一方、通常の学級では、全体の進行スケジュールに合わせて授業が進められます。
個別のニーズに応じた支援は限られており、児童生徒は一般的なカリキュラムに基づいて学習を進めます。
特別な支援や配慮が必要な場合は、通級や補助などを受けることがあります。
学級規模と人数の違い
特別支援学級は、通常の学級に比べて人数が限られています。
特別支援学級では、障害の程度や個々のニーズに合わせて少人数の学級が編成され、児童生徒一人ひとりにより密接なサポートが行える環境が整えられます。
一方、通常の学級では、児童生徒の人数が比較的多くなることがあります。
学級の平均人数は学校や地域によって異なりますが、一般的には20人以上の生徒が在籍することがあります。

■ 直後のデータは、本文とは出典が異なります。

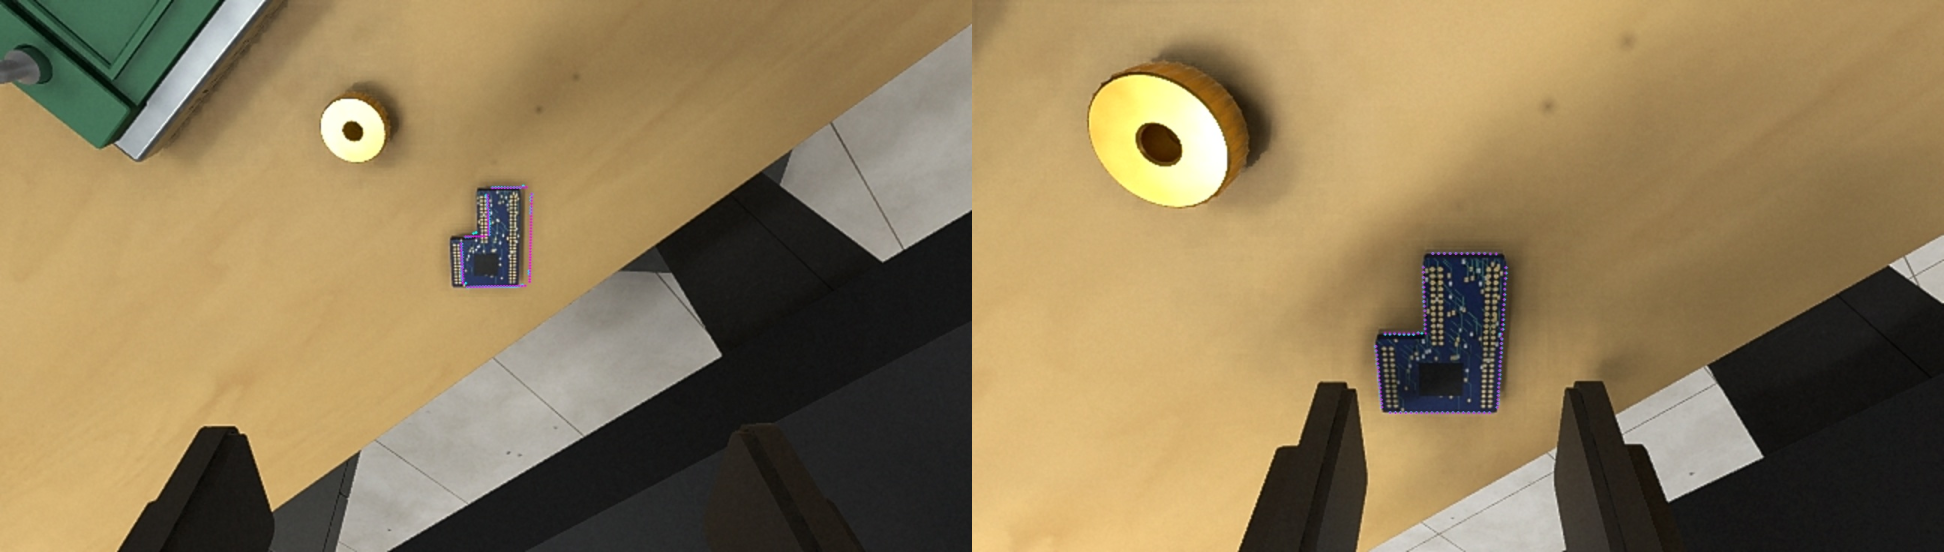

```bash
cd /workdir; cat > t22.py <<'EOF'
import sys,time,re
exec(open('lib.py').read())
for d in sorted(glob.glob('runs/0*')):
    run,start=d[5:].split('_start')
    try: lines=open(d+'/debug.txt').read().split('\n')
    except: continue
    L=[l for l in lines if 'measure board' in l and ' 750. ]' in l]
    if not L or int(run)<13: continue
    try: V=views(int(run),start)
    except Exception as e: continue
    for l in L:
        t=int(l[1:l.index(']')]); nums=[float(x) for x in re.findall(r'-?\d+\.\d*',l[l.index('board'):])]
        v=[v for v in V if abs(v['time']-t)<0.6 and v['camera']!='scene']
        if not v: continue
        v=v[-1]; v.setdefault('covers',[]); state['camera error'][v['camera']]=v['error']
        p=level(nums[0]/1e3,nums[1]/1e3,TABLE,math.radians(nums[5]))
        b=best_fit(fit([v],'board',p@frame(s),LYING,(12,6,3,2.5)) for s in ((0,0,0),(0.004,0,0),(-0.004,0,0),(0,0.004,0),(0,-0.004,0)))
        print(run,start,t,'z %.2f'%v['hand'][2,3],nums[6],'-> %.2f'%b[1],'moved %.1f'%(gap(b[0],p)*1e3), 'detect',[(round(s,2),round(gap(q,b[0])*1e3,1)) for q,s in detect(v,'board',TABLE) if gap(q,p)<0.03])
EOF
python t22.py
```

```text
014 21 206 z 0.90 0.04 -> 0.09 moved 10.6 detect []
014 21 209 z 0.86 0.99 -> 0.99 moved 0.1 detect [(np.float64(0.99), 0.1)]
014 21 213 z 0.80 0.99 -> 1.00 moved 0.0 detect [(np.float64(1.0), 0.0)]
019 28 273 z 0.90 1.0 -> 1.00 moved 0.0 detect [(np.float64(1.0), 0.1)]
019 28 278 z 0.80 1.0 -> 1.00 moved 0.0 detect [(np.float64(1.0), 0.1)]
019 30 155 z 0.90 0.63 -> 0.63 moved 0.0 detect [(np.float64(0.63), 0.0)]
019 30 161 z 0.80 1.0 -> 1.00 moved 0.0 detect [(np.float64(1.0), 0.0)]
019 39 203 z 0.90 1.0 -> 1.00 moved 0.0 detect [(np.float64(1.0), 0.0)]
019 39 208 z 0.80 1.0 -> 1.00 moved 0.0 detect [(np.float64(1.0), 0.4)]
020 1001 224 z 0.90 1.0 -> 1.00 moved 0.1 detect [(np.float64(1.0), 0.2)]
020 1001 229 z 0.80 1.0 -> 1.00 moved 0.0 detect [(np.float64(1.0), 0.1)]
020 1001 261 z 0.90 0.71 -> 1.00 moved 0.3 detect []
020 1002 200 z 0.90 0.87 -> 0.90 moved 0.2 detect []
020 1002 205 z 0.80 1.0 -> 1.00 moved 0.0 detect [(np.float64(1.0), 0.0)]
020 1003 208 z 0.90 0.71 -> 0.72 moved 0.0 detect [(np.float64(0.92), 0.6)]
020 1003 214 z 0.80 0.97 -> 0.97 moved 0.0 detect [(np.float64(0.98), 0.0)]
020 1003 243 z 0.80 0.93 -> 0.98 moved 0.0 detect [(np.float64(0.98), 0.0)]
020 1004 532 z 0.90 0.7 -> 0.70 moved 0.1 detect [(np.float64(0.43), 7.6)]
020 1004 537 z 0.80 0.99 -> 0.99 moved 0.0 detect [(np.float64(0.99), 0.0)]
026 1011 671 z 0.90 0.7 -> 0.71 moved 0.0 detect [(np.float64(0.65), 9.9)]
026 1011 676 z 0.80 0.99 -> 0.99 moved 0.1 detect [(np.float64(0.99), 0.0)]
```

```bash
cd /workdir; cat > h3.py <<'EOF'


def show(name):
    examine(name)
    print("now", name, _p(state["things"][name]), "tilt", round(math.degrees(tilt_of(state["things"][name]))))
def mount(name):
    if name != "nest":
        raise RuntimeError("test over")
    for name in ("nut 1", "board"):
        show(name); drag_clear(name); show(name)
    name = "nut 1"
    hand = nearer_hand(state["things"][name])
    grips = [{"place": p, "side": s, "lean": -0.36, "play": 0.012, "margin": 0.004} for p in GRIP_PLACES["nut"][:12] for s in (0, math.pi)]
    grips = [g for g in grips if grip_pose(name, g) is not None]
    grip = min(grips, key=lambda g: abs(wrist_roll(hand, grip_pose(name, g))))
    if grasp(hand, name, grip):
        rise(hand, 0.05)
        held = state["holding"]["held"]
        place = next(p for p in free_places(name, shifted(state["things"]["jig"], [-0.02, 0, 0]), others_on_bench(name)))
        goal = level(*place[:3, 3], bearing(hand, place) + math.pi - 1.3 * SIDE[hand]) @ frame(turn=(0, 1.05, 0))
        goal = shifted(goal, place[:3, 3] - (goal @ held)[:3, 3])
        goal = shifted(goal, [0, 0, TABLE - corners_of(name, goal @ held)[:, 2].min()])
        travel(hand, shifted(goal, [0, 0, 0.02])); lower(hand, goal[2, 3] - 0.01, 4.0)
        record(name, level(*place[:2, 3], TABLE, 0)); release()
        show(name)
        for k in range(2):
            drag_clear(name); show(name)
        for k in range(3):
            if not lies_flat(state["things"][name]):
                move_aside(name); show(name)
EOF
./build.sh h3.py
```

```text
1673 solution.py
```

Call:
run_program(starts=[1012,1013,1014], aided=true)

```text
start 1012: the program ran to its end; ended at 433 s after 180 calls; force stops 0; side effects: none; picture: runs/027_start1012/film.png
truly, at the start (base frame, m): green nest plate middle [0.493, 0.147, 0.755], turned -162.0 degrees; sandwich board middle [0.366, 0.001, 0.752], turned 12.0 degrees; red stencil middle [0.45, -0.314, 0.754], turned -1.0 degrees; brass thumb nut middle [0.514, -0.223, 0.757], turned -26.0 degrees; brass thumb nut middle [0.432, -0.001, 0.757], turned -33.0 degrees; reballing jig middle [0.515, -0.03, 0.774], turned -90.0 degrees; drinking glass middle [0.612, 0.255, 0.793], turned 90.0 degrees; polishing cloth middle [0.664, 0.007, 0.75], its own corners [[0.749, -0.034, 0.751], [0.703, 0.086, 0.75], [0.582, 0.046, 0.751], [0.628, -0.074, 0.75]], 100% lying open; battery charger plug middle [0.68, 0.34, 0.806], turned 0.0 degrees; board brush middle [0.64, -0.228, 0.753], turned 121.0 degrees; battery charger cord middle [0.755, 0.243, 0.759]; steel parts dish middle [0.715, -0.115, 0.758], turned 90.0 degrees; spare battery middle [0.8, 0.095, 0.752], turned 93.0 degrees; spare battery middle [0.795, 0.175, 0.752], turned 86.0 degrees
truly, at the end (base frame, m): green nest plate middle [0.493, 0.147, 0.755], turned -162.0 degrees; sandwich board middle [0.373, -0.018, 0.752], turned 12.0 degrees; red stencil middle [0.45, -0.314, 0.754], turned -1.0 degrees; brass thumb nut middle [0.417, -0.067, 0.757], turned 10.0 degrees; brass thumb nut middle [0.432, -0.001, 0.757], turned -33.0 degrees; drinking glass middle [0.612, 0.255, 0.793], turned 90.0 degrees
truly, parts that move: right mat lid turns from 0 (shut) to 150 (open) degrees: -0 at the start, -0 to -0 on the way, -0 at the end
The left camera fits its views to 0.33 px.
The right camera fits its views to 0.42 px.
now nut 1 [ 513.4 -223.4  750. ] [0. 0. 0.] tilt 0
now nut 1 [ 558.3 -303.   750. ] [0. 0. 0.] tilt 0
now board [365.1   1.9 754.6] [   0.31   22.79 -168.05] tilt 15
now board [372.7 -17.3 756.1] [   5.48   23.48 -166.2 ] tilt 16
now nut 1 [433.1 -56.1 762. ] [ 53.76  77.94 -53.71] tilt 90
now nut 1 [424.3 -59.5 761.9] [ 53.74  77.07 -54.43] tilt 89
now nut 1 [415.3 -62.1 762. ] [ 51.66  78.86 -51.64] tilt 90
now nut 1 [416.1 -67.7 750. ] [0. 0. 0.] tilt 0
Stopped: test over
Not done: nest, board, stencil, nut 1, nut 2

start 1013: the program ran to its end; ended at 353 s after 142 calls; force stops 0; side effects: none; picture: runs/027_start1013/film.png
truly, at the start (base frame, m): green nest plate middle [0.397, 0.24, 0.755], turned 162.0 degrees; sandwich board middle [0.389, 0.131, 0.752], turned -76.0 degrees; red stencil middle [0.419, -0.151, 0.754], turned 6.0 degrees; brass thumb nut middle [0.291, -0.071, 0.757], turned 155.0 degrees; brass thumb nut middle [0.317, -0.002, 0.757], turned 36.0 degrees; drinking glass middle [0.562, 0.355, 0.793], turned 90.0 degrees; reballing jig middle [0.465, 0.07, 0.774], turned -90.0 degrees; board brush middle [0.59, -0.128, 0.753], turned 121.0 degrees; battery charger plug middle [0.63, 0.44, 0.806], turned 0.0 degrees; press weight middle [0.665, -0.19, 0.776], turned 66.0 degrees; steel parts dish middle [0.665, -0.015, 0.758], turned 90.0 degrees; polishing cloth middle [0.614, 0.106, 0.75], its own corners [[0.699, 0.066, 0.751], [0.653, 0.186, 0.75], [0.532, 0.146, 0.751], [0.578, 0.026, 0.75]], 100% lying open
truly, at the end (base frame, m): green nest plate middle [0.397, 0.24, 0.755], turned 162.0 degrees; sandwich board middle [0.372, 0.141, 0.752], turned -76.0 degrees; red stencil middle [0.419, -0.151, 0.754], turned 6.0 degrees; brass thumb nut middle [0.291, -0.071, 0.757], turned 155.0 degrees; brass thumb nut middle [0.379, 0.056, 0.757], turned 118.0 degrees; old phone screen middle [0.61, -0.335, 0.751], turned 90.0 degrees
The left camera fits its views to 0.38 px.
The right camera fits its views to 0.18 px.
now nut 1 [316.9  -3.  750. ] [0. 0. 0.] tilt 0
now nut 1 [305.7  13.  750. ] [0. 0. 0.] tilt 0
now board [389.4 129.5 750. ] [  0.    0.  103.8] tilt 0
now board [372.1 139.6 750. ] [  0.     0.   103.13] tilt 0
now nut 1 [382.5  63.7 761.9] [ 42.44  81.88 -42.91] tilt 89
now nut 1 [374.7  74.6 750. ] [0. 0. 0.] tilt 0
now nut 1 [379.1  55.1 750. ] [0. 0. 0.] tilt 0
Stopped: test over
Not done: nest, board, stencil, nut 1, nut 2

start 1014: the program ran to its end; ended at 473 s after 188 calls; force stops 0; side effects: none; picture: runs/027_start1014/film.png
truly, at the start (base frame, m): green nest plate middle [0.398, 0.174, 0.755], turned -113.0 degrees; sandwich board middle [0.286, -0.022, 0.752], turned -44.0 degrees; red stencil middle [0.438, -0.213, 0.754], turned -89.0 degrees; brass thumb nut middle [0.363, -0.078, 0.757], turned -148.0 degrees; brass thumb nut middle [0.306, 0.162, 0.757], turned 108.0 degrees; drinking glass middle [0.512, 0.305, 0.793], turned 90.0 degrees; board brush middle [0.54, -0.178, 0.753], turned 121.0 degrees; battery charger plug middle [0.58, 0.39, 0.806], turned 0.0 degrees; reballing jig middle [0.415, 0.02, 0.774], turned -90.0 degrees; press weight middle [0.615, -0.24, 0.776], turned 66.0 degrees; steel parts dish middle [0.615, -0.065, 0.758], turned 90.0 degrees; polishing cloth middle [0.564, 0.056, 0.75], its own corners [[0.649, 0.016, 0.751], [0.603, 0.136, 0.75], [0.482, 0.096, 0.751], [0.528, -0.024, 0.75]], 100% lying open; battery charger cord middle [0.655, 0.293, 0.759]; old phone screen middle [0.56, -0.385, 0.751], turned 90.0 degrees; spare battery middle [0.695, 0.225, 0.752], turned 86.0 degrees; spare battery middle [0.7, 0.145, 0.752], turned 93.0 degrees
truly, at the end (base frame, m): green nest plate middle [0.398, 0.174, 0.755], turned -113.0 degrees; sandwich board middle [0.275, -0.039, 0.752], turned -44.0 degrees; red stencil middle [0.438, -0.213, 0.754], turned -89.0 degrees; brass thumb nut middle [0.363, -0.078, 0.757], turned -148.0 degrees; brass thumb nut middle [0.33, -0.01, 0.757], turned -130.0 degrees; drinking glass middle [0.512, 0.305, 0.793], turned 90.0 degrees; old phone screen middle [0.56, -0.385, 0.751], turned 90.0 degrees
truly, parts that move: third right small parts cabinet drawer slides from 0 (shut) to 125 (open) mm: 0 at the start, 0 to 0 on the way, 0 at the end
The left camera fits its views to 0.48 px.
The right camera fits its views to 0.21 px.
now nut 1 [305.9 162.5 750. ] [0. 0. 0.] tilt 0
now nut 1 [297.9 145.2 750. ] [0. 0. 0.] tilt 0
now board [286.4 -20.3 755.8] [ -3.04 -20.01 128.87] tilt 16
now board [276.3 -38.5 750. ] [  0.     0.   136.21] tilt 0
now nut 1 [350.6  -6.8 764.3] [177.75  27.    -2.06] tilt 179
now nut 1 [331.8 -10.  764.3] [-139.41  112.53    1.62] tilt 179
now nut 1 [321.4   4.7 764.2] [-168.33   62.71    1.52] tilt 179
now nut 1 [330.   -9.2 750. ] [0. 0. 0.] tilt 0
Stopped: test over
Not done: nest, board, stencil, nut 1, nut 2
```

その人数の多さから、個々のニーズに対する配慮が限られる場合があります。
また、通常の学級は同学年で編成されますが、特別支援学級は障害種別に学級編制され、異学年の児童生徒が在籍することになります。
入学基準と教育方法の違い
特別支援学級に入学するためには、本人や保護者の意思を尊重しながら、管轄の市区町村の修学支援委員会が総合的に判断し、就学先の教育委員会から決定通知が出されます。
障害の有無や程度、子どもの状態や校内・地域の体制などを総合的に見て判断されます。
特別支援学級についての相談は、市町村の教育委員会などで就学相談も受けられますので、お近くの機関にてご相談ください。